The other issue to address was access to data. For compliance reasons, engineers at Vonage are not in ready possession of database credentials. We store all our credentials in an encrypted manner using AWS SecretsManager. So, although our engineers did not have access to these, our automation could access the credentials.

Finally, we needed a runner to execute the engineer-specified pushplans safely. For the actual checks and executing pushplans we decided to use Python, which a lot of our tooling is widely used. And the entire package ran on Jenkins that allowed us to democratise access to perform database changes to the whole engineering organisation safely.

An image as an overview of the lifecycle of a pushplan
An image as an overview of the lifecycle of a pushplan


SQL pushplans

For the actual SQL pushplans, we went with good old YAML. If someone wants to effect a change in the DB, they simply specify the name of the database cluster and the actual SQL they want to run like so:

cluster: dblocal_wdc4
sql: |
    USE config;
    ALTER TABLE mt_routing ADD COLUMN routeToRoutingGroupId VARCHAR(50) NULL DEFAULT NULL AFTER routeToTargetGroupId;

We used Terraform’s local-exec functionality to run a Python script that would make the database changes:

resource "null_resource" "db_pushplan" {
  # This will rerun the pushplan if the file contents have been changed
  triggers = {
    hash = filebase64(var.pushplan_file)

  provisioner "local-exec" {
    command = "pipenv run python ${path.module}/pushplan_executor.py -d ${var.db_host} -p ${var.db_port} -f ${var.pushplan_file}"

    environment = {
      db_username = var.db_username
      db_password = var.db_password

Note: It is important to pass credentials to the script as environment variables to avoid leaking them into logs or bash history.

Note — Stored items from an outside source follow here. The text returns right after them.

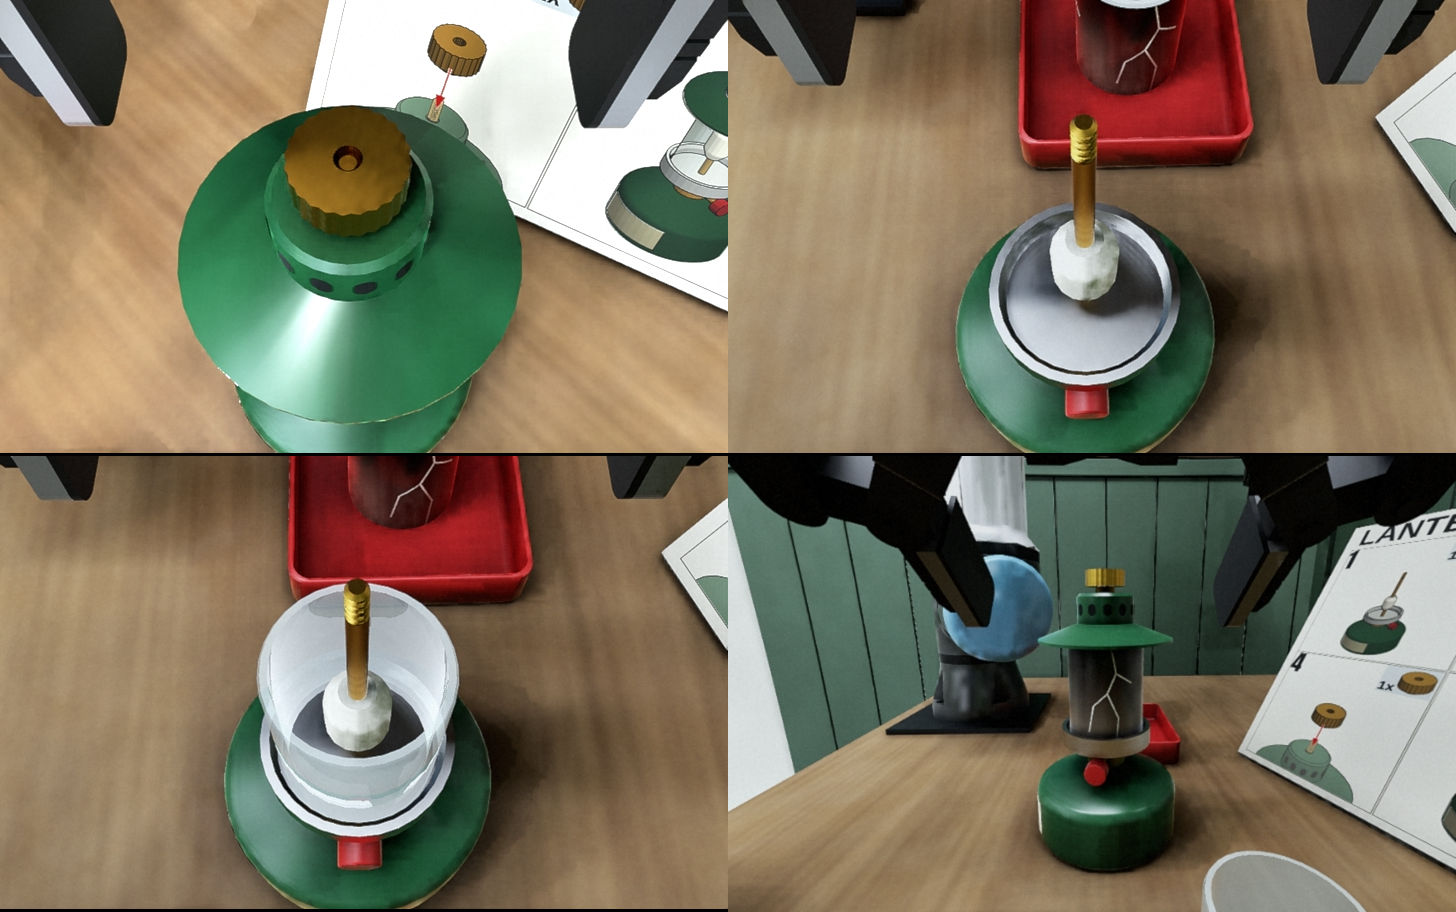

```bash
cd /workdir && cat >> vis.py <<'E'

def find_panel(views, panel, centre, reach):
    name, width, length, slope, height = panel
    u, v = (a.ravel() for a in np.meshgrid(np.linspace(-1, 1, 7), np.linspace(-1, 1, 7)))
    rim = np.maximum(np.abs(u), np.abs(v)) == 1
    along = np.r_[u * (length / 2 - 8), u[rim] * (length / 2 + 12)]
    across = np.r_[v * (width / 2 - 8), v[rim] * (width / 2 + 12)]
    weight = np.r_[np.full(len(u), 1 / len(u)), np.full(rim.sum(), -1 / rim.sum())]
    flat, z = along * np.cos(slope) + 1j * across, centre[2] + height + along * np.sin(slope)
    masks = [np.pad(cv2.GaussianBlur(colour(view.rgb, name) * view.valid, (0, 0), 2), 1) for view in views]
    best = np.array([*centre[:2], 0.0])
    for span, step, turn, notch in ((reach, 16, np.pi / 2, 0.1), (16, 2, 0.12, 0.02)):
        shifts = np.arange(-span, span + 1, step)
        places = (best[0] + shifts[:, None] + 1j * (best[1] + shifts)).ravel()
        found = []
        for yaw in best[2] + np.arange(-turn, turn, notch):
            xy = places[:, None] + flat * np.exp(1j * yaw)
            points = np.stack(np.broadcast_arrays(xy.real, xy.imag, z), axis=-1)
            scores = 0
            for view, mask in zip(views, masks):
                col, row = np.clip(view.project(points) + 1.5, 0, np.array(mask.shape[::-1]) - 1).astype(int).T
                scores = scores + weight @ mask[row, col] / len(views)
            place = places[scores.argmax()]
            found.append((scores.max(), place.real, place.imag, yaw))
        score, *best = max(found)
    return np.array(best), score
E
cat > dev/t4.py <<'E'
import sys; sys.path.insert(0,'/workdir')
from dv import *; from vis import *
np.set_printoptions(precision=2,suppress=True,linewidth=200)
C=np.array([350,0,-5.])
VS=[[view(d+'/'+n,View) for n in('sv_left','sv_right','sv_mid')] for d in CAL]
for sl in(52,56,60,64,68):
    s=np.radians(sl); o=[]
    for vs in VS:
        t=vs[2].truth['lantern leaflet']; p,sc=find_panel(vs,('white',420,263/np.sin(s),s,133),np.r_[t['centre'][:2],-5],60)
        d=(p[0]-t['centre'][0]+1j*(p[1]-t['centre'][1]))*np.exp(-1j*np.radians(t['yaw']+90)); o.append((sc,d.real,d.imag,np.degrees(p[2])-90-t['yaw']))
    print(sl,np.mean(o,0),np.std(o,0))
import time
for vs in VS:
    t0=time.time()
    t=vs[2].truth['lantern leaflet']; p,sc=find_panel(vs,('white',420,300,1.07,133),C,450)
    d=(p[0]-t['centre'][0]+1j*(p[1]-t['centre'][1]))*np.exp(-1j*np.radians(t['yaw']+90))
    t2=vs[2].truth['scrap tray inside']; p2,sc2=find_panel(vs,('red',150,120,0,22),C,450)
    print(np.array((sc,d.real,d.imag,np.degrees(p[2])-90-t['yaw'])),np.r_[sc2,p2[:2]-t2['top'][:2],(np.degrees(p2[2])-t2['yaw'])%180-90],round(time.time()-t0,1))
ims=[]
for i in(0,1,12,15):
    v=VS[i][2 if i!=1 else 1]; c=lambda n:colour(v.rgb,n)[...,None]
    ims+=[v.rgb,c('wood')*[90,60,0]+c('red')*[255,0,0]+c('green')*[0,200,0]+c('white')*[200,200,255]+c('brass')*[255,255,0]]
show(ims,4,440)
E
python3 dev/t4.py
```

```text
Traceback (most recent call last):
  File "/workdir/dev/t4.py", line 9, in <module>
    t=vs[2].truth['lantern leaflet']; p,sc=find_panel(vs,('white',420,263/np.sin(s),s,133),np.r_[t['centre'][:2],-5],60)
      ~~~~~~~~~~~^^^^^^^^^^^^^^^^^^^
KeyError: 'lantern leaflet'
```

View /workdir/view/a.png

The python script we used to run the actual pushplan does more than just execution. Initially, it performs a series of checks:

  • Makes sure that the cluster specified in the pushplan is valid
  • Using the Python sqlparse library, checks to see if the SQL specified is valid.
  • If the SQL contains any disallowed actions—SELECT, GRANT, SHOW—it fails fast informing the users of the reason/s.
  • Executes the actual SQL statements safely:
    • If there are several updates, it will sleep between consecutive statements to not overload the database.
    • If there are ALTERs, it will use gh-ost to affect the changes safely.


There are still several improvements that we’d like to fold into this tool. Such as

  • Using Terraform’s MySQL provider to do grants management. This provider allows engineers to mint and use different database users for different applications faster.
  • Incorporating Flyway into the tool to ensure that this also serves as a canonical source of truth for all our schemas.
  • Build in a promotion mechanism that will allow engineers to canary/test changes in non-prod first. If found running successfully, engineers can promote those changes to prod.

And there will be many more. However, it has now given us a good foundation to extend this automation to all other aspects of database management with the base mechanism set.